Why I walk…
On July 11th, 2002 at 9:14 am, my life was changed forever! I have had many changes in my life; getting married, having children, buying a house. But those are the things that happen and happen in a good way.
On February 12th, 2001 we found out that my wife Sue had breast cancer, I knew other people that had breast cancer and they seemed to justget “over” it. Also Sue had previously had other medical problems and they all seemed to work out. So when this happened I did not worry too much and we just went with the flow.
As time went on… it (the cancer) got more serious and Sue got sicker and things just were not going well. She was a trooper and kept up a good appearance and by not showing how much pain she was in. I knew what she was going through, so did my kids and some family that helped her all the time.
Heather, my youngest daughter promised her mom (Sue) that she would walk in the breast cancer walk. The one that she signed up for was a three day sixty mile walk. By the time the walk came around Sue had already passed. I was so proud of Heather for doing that walk the first year. She went on to do more walks and one day while I was probably sitting on the couch doing nothing, Heather said she had a problem getting people to walk with her while she trained and asked if I would train with her. I decided to do it and told her I would. She said ok but you have to walk fast to train with me.
Heather and I trained and trained and trained. Soon I was pushing her and getting her up at the crack of dawn and we walked and walked and walked.
I was so pumped up for that first walk I did with Heather. It was the Avon Breast Cancer walk in Long Beach 39 mile two day walk. It was very hot out so it was neat that you could stop at every pit stop and rest and eat and just have a great time. We stopped at one pit stop that had little wading pools that you could take your shoes off and just let them cool down and soak.
I got to about 14 miles and my feet started to feel like my socks were getting all wrinkled up inside. My legs started getting numb and I just was having a very difficult time walking. It seemed like miles between each mile marker. The dreadful van that they call the sweeper van kept coming around and asking if I am ok. I would tell them yes, even though I was not ok. Finally around 21 or 22 miles I started crying my eyes out. HOW COULD I NOT EVEN MAKE IT ON THIS WALK WHEN MY WIFE WENT THROUGH ALL THAT PAIN AND SEEMED LIKE SHE COULD HANDLE ANYTHING!
You just have to put your arms up and cross them and the sweeper van will pick you up and take you to the next stop. Of course they were nowhere around now that I really need them, it seemed like eternity and then there they were. I put my arms up and crossed them, they stopped picked me up and took me to the ending. While in the van and seeing the rest of the route I could not believe how much further it was to the end.
When I walked in to the park where the end was for the day, everyone was clapping for me. I kept putting my hand up like to say stop. I was saying to myself, I am a loser; I did not even complete this thing.

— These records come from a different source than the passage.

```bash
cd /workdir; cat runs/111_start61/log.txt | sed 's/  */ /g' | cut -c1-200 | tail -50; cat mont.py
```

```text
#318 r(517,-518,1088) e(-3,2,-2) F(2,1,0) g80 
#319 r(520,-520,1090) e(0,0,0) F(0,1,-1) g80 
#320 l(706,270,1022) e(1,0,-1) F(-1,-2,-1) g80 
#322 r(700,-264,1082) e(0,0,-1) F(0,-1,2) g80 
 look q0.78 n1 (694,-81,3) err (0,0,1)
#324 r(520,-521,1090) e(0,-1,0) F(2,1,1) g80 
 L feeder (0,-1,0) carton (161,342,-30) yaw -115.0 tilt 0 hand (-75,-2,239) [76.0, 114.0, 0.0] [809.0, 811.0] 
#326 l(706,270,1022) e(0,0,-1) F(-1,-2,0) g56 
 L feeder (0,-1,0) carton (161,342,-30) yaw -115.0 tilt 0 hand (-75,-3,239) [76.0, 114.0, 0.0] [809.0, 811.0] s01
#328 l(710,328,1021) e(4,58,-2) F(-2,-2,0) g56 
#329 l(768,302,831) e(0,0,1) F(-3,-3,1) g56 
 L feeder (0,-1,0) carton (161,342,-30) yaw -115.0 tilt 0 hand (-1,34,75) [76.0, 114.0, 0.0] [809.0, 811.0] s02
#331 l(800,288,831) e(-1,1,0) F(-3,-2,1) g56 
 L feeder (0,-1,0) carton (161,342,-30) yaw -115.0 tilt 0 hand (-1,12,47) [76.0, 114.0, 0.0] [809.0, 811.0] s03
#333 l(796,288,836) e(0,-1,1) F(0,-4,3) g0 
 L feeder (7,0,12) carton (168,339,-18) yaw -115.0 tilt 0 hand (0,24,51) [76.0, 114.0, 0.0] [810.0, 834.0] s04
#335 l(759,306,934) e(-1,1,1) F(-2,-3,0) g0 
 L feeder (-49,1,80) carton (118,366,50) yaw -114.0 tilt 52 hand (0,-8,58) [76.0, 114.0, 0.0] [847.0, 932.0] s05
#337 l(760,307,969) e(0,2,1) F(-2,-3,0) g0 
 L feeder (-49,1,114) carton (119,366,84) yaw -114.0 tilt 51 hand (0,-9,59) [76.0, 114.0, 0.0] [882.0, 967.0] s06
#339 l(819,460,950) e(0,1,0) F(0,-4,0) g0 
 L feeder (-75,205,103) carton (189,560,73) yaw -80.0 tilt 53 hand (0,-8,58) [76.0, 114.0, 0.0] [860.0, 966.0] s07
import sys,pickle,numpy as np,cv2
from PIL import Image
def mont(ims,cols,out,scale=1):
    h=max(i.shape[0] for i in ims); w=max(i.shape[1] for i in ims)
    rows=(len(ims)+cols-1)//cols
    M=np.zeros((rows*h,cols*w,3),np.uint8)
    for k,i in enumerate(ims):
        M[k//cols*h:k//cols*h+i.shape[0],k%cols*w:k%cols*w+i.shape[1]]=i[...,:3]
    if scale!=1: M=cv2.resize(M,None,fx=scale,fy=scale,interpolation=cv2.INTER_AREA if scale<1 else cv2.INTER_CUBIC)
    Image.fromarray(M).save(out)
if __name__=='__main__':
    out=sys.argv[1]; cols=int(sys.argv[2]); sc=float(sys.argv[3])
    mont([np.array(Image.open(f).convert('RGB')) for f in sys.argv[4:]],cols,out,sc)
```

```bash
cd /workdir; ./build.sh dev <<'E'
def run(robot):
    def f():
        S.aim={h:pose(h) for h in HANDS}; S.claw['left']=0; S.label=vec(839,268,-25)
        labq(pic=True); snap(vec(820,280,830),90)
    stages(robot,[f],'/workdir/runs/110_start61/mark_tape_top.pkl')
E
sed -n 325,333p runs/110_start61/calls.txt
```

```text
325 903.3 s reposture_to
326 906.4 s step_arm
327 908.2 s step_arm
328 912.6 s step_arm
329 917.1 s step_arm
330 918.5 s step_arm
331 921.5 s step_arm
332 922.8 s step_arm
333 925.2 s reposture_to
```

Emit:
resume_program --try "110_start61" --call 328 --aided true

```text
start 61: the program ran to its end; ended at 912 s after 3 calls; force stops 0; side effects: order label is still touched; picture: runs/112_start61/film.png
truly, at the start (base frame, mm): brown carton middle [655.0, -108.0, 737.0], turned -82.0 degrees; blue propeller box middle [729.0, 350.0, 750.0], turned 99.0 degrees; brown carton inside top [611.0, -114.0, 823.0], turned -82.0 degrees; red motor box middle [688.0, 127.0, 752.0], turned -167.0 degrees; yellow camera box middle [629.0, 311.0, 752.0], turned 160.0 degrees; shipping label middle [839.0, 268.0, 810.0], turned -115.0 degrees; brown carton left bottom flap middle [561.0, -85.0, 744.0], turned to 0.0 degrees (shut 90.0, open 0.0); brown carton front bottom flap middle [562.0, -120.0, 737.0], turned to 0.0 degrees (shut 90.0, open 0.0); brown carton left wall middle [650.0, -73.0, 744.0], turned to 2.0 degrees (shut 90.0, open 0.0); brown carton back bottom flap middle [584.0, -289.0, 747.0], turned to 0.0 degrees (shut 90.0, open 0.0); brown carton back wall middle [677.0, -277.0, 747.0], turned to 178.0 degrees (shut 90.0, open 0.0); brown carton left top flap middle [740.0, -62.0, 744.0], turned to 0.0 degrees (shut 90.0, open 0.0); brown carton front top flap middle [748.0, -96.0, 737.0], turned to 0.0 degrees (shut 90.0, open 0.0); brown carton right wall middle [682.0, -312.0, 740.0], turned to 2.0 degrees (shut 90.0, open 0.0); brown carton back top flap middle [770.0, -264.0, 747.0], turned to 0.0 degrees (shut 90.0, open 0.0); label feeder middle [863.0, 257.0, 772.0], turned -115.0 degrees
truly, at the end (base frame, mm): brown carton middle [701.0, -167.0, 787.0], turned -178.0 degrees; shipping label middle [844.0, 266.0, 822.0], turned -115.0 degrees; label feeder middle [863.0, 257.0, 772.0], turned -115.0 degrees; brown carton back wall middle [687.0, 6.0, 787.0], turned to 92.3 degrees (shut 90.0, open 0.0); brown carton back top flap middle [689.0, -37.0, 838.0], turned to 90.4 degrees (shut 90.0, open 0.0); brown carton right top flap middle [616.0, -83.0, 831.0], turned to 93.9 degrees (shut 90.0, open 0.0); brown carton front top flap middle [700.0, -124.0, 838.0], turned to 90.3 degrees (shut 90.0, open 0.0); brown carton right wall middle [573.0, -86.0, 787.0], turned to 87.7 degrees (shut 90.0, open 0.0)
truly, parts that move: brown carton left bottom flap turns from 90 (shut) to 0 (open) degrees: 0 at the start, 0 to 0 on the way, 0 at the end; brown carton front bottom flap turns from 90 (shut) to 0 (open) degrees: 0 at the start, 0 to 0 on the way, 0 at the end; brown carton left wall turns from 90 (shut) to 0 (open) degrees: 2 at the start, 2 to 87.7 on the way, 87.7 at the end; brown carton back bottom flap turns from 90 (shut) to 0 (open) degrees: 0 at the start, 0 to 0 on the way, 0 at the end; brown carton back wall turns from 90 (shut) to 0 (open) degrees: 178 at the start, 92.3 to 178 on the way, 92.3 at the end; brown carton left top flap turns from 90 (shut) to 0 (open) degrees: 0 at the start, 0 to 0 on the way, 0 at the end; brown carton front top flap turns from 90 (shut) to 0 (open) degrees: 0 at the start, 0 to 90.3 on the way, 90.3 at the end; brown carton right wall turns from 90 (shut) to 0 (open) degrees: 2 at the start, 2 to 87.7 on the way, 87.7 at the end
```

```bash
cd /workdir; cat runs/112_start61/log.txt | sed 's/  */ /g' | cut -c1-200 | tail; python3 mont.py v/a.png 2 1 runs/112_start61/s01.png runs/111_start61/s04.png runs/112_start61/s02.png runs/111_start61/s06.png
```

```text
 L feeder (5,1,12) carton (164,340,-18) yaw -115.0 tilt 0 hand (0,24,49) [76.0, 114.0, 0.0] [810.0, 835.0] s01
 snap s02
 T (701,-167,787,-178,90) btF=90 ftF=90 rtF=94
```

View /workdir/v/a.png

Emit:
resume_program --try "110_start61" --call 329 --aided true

I sat down in the medical tent waiting for a nurse to attend to my feet because by now I had the biggest blisters possible on both my feet. When the nurse started popping my blisters, I started to black out, the doctor came over and took my pulse and told everyone to relax and let’s get this guy to lay down on a cot for a while. After a while I felt better and I had the nurse continue working on my feet. They said that the feeling of not walking anymore and the popping of the blisters gave me so much relief that I just gave in right then and there!
I headed for my tent for the night and just couldn’t walk. Family and friends were helping me but it just couldn’t happen. Finally with some prodding I decided I would go home to rest and come back in the morning. Well, the paramedics had to wheel me to someone’s car and I went home and slept like a baby and there was no way I was going to walk the next day. I did come back and cheer Heather on in at the end.
I promised myself from that point on that I would continue with the walks and I WILL MAKE IT THROUGH THE WHOLE WALK!
I decided that I needed to train better, by exercising, walking more and not stopping at the pit stops on the route. I now make it through the walks and only stop once on the Saturday at my daughter Malia’s pit stop for lunch. If not for lunch I would walk the entire 26.2 miles without stopping. On Sunday I walk the 13.1 miles without stopping.
Now I do the walking every year for the last eight years! Heather has retired from walking. I feel like if I stop, the whole fundraising would not happen. I feel like if I stop walking and the next person stops walking and so on, that breast cancer will get worse and worse. If I keep walking and others keep walking and we keep fundraising to get more research and development, maybe one day breast cancer will be a thing of the past.